Dalam pidatonya pada sidang Majelis Umum PBB di New York, AS, Selasa (24/9/2019), Erdogan menyoal, “Jika resolusi PBB dan Dewan Keamanan terkait dengan Israel tidak diterapkan lantas apa gunanya organisasi ini? Jika kita melalui keputusan-keputusan yang telah kita ambil ternyata tidak berpengaruh lantas di mana keadialan akan bermanifestasi?”

Erdogan mengimbau PBB agar menyokong rakyat Palestina lebih dari sekedar janji belaka.

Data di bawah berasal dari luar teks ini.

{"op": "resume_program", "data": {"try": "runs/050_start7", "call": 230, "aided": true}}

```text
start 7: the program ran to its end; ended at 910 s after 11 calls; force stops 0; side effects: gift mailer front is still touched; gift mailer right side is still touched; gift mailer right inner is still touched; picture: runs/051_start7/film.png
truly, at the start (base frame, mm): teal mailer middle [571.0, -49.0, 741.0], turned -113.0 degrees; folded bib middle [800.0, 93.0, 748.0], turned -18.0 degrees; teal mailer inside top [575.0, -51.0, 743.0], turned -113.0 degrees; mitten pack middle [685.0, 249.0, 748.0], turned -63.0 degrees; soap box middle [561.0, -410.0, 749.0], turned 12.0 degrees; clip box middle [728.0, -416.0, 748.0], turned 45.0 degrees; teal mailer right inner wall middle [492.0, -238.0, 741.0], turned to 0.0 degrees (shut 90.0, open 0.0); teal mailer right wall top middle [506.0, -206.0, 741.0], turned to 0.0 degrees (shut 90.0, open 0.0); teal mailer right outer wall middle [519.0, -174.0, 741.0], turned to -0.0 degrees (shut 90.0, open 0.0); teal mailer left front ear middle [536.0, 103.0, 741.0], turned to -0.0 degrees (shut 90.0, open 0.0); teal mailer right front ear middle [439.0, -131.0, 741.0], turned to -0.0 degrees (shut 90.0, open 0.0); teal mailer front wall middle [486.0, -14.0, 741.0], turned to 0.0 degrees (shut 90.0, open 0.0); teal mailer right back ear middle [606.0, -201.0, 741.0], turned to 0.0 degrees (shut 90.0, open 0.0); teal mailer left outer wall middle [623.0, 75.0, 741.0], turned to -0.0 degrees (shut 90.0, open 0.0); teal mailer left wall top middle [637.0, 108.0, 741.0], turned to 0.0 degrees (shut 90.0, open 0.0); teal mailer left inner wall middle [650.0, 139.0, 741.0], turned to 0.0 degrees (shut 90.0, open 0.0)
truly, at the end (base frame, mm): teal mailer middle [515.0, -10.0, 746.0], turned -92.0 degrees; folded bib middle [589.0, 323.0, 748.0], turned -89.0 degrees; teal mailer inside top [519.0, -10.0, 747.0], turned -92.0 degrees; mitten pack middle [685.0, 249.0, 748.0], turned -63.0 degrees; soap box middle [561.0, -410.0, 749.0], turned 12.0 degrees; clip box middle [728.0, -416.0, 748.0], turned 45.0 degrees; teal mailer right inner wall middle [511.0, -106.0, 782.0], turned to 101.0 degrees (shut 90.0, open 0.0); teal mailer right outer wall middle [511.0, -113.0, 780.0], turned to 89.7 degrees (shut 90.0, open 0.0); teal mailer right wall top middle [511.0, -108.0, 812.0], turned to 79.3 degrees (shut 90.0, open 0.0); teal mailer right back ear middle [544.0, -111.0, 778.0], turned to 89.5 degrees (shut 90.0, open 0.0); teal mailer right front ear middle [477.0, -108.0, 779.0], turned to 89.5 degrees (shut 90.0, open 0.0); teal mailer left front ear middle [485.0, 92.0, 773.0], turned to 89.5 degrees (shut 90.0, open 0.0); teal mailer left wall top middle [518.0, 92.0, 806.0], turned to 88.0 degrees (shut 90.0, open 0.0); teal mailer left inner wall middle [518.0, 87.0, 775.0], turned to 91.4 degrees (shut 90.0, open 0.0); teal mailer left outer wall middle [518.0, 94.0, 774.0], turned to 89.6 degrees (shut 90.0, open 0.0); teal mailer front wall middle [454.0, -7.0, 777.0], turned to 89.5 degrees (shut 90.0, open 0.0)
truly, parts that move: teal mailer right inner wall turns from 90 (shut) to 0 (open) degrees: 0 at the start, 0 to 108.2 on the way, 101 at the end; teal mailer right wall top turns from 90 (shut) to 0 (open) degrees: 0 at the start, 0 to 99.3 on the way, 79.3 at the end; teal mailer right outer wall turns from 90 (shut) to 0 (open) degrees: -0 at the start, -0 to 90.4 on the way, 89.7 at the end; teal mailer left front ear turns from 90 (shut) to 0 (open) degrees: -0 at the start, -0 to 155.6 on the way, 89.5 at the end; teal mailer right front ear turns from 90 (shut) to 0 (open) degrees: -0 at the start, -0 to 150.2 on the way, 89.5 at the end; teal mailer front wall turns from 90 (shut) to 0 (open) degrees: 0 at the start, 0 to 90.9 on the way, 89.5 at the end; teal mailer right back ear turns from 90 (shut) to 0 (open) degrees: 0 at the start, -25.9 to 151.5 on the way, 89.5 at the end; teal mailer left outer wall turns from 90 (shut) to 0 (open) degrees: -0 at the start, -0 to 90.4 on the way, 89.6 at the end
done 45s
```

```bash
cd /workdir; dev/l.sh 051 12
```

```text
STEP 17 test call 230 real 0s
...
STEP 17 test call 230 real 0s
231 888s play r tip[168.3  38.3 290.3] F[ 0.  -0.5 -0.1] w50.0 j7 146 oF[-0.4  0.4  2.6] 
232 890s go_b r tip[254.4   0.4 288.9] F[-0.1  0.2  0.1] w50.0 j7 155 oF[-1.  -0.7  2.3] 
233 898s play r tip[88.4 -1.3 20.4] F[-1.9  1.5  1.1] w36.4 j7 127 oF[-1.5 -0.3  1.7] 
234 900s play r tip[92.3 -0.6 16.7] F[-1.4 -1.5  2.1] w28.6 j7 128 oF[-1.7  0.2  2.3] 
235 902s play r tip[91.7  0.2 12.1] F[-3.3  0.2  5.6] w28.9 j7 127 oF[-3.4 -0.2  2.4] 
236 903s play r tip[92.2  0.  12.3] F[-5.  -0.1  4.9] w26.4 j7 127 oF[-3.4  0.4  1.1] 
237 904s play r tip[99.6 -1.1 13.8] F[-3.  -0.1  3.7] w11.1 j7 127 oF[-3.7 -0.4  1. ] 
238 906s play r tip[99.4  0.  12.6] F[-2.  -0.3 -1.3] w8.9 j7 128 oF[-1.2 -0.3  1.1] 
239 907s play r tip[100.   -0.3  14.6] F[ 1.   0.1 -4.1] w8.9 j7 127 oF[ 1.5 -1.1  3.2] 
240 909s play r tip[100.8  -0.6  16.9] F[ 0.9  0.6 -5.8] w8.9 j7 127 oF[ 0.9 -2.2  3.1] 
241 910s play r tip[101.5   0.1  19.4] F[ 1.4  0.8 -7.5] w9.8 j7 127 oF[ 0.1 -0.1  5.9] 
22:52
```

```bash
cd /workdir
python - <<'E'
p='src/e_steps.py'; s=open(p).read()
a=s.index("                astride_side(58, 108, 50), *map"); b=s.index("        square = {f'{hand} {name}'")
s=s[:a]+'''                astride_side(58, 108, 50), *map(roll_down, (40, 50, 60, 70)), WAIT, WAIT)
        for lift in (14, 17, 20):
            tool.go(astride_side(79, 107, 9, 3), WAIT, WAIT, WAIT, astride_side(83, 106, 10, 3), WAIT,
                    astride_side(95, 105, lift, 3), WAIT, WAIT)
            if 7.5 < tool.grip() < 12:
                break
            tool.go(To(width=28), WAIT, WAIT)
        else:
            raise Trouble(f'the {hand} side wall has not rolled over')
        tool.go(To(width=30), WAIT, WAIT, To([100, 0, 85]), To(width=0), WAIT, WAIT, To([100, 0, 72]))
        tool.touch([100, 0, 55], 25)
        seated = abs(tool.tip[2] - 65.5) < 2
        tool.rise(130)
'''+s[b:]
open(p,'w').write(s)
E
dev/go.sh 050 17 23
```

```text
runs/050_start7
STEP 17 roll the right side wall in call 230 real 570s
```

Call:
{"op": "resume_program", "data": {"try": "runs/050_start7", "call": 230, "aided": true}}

“Saya bertanya-tanya di mana Israel, tanah-tanah mana saja yang tercakup Israel. Di mana Israel pada tahun 1947, di mana ia pada tahun 1979 dan tahun 1967, dan  di mana pula ia sekarang?” imbuhnya.

Erdogan lantas menunjukkan peta kawasan Palestina sembari mengatakan, “Pada tahun 1947 tidak ada sesuatu bernama Israel. Kawasan itu secara total adalah Palestina. Setelah pemecahan dilakukan di tahun yang sama maka mulailah Palestina menyempit, sedangkan Israel mengalami perluasan sampai tahun 1967.”

Baca: Exit Poll: PM Netanyahu Kemungkinan Akan Hengkang dari Tampuk Kekuasaan

Menurut Erdogan, Palestina sekarang “nyaris tidak ada”, karena semua kawasan sudah menjadi Israel.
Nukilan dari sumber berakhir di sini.